When I was at ROTC advance camp in '76 on the LAW range, the instructor talked about the rocket firing when the tube was extended and showed us how to extend it so that it wasn't pointing at anything important. Apparently it was a well-known problem at that time.
 
#10 ·
Circa, 1977/78 I was working as a laborer for a company that did light asphalt repairs and seal coating of parking lots at large factories.
This work was usually done over a long week end.
One job took us to a factory just outside of Boston, that place must have had something to do with the manufacturing of the M72.
On the backside of the lot were several large roll off dumpsters full of empty launchers, there must have been thousands of them.

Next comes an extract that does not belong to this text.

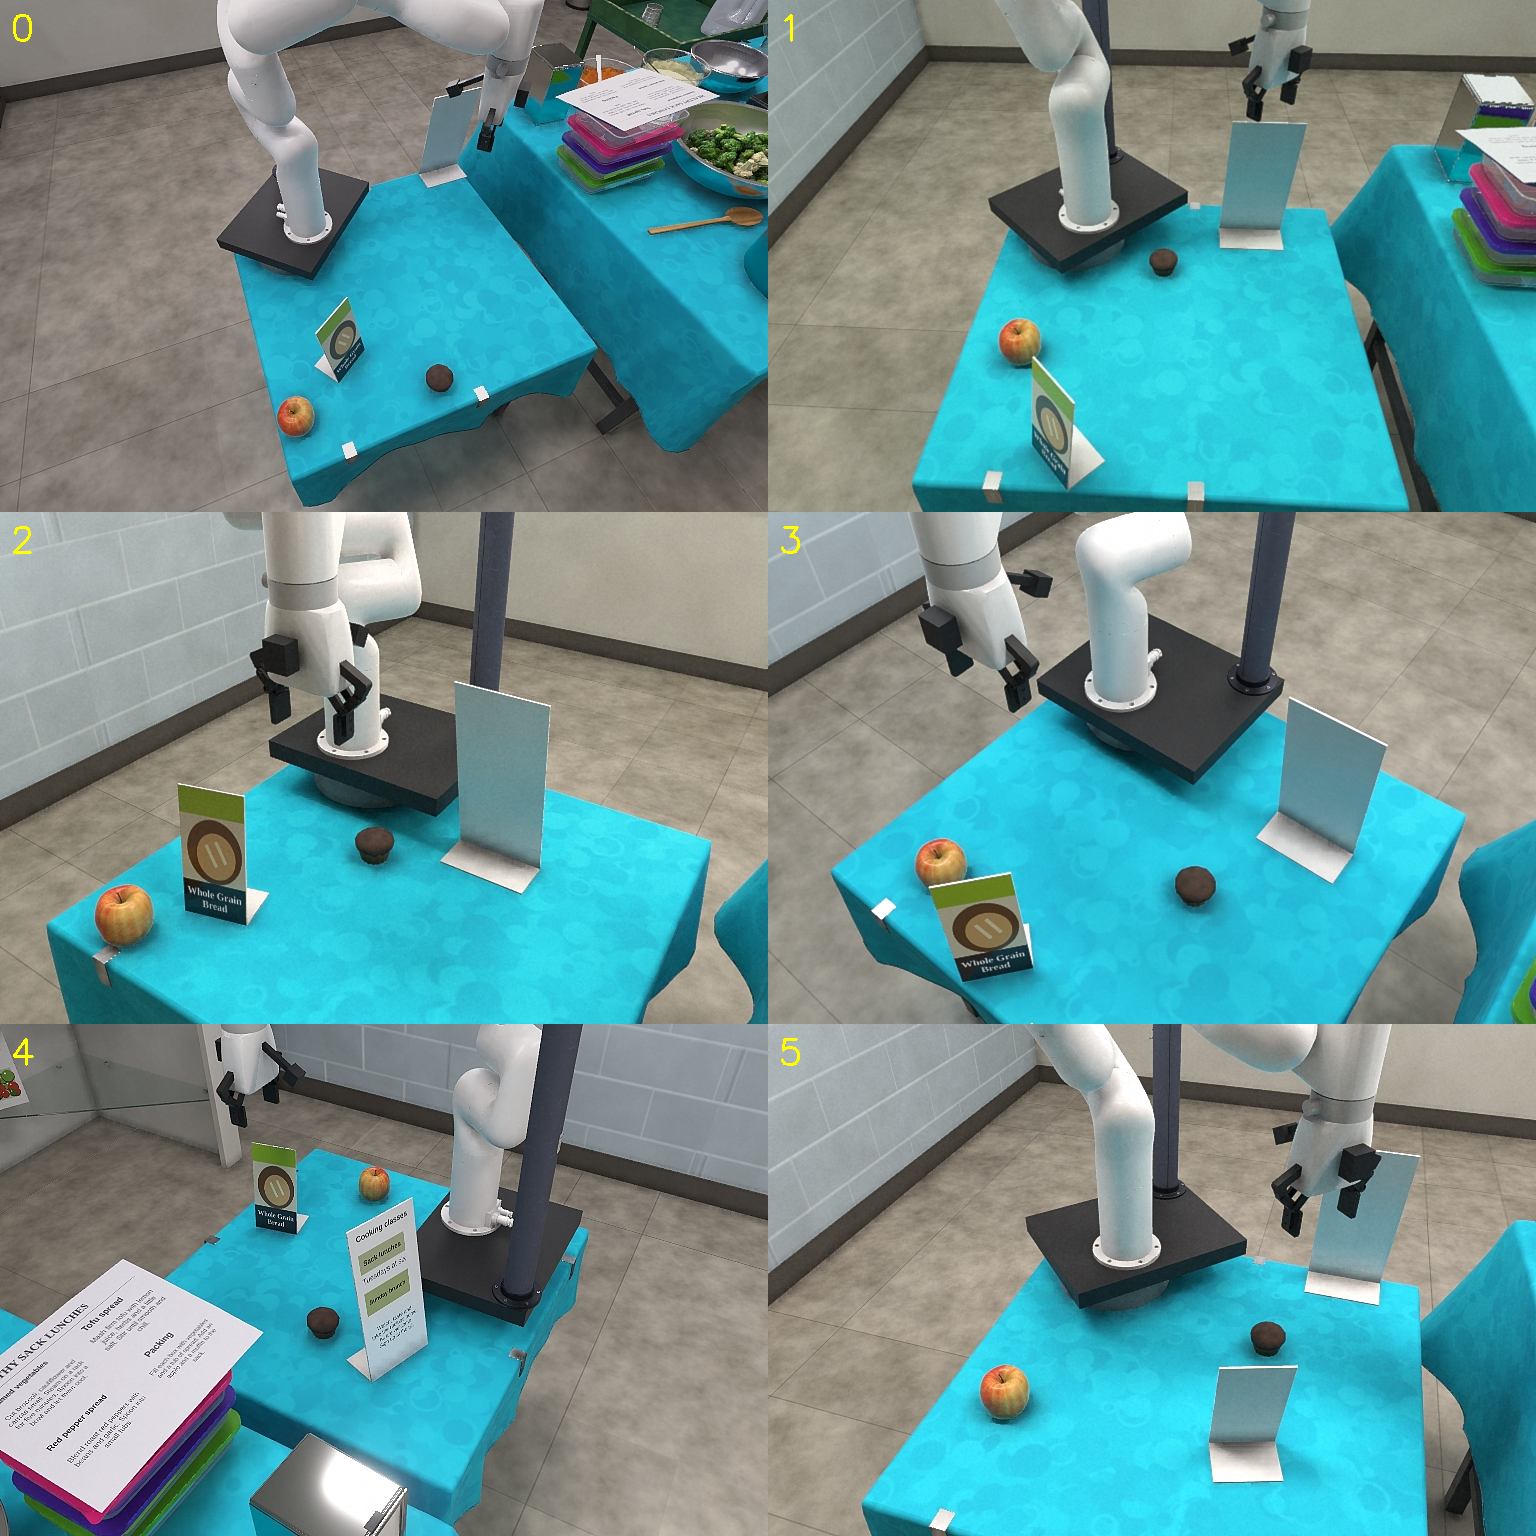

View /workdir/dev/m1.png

Given the proximity to a major urban area, I doubt if they were loading them with the rockets but could have been making the tubes and shipping them out to be loaded elsewhere.
If those bins were manufacturing defects then, apparently, building the things had its issues.
The shop was shut up tight so I never got to ask what it was all about.
Curiously, in my entire time in the army, I never handled one of these things, I knew what they were and had heard the complaints of other people but, apparently, I missed the entire experience.
From what I'm reading here, I did not miss much!
 
#11 ·
All that I ever fired was the sub-caliber, in training. We had Dragons and TOWs. We also had M202s, but I don't know anybody that ever fired one (or brave enough to try). The biggest problem with any of these systems (and even though the new stuff is much better than the M47), is that people seem to think that one click of the trigger, and a grunt takes out a main battle tank. Nobody thinks about what happens when it goes "p-twing", instead of "k-boom". While you are watching this thing cartwheeling off of the armor, you should be thinking about that turret rotating a 125mm gun toward that big ole dust cloud that you just created from the backblast. These are all very valuable weapons - when properly used - but if you've ever been on the ground with tanks, you'll have a completely different, and skeptical, view of them.
 
#12 ·
Looking at various diagrams I have found online, it appears to me that this design was bound to be problematical right from the get go.
I always assumed that these were electrically fired, with a piezoelectric initiator, I now know that they are percussion fired with a complex mechanical firing pin.
This explains why the tube needs to be closed and reopened to recock the mechanism.
Given that primers (I.E., percussion caps) are pretty reliable these days and have been for a long time, the problem with misfires on these has to do with the mechanism.
It's no wonder given what the design has to do to get it to hit the primer.